では具体的にどのような企業が選ばれるのか。そこで好ましい社風を2つまであげてもらったところ、もっとも多かったのが「安定志向で落ち着いた雰囲気」だった。それに「プライベートを大切にする働き方」が僅差で続く。また3位には「社員同士のコミュニケーションが活発で仲がよい雰囲気」があげられた。「成果・実力主義」は約5パーセントにとどまった。

有名企業でバリバリ頑張るよりは、無名でも意義深い事業を行う企業の和やかな職場で、ワークライフバランスを保ちつつ働きたいというのがZ世代の本音のようだ。しかし、それがすべてではない。

この調査の詳細を見ると、エントリーで重視するポイントに「給料」をあげる人がもっとも多い。「仕事内容」はその次だ。物価高のおり、ある程度の収入を確保できなければワークライフバランスも保てない。彼らが望む初任給は、19〜21万円がボリュームゾーンだ。2025年度の大卒初任給の平均は約24万円ということだから、やや控えめだが、給与が決め手になることに変わりはない。

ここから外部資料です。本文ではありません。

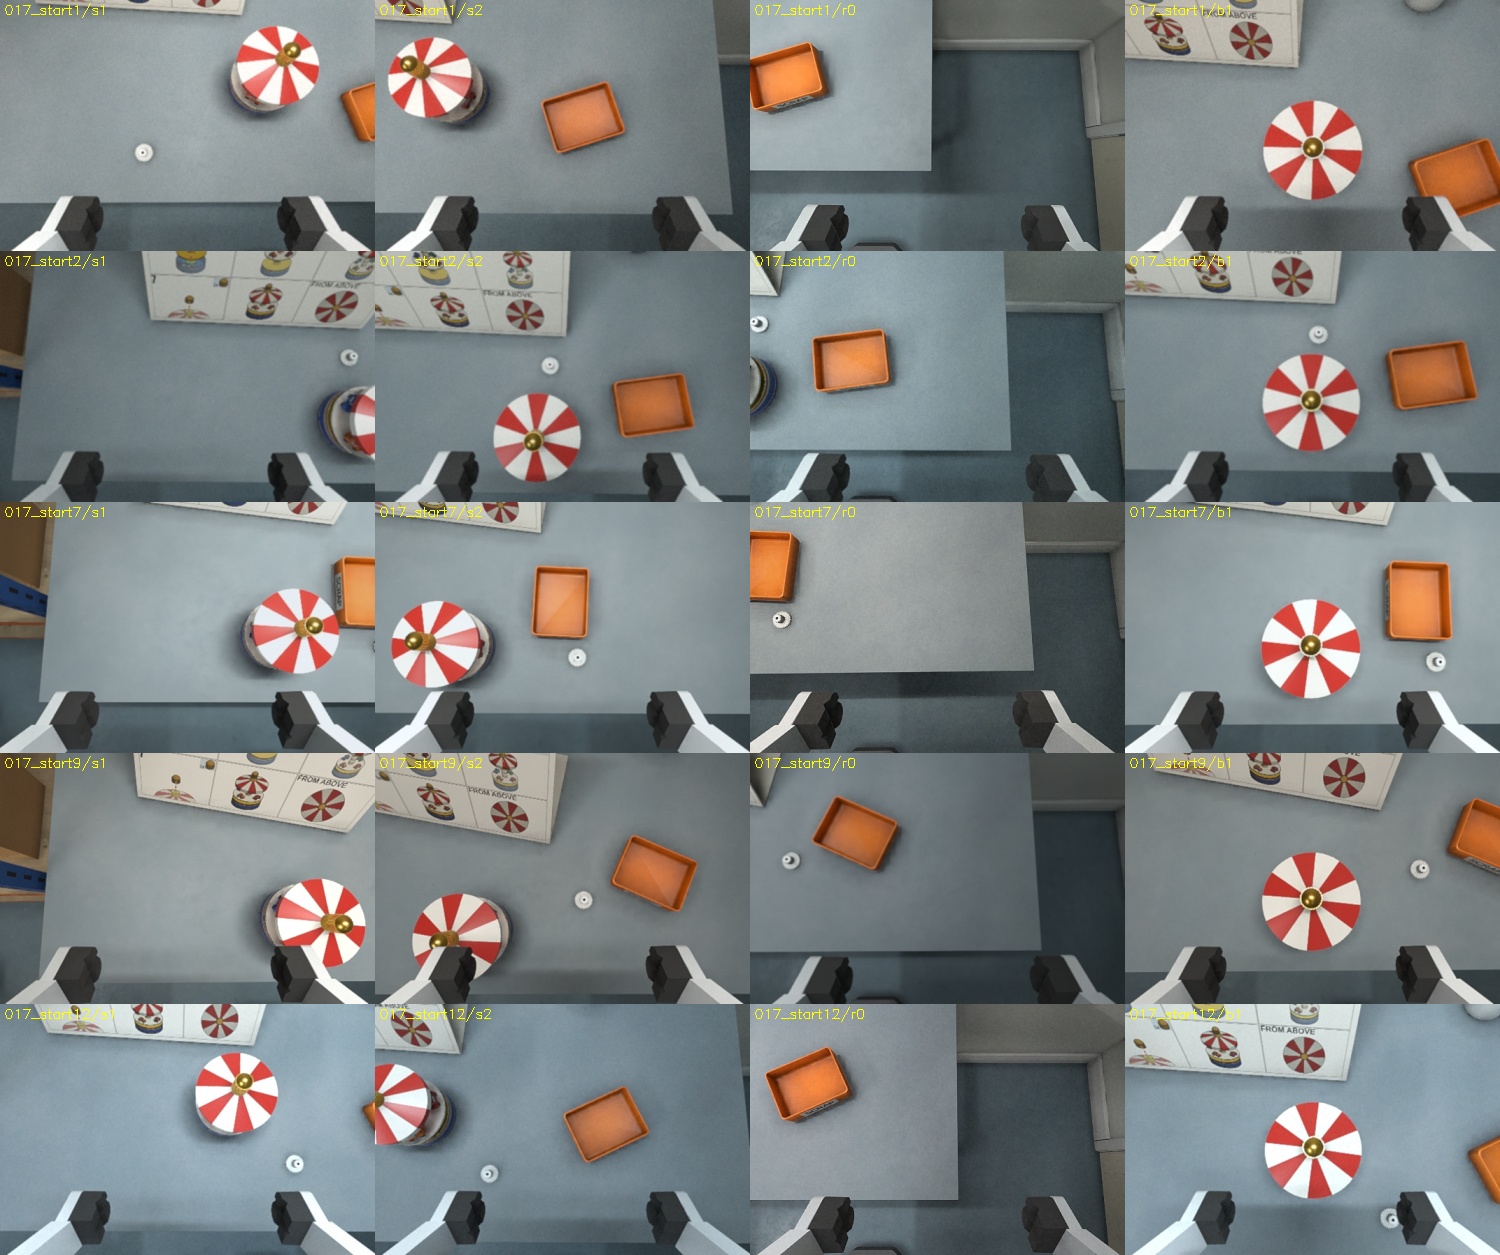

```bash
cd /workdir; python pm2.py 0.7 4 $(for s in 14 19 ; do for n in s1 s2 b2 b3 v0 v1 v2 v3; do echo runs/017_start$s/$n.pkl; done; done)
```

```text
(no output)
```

トガルはこの調査結果を受けて、Z世代は「どんな会社に入りたいか」よりも「どんな環境で働きたいか」を重視していると分析。そこで企業側は、誰と働くか、どんな関係を築けるかなど、SNSなどで職場の雰囲気を伝える発信を行うことが重要になる。今後は「企業の知名度や規模ではなく、社風・人間関係・働くリアルを発信できる企業」が選ばれる時代になると指摘している。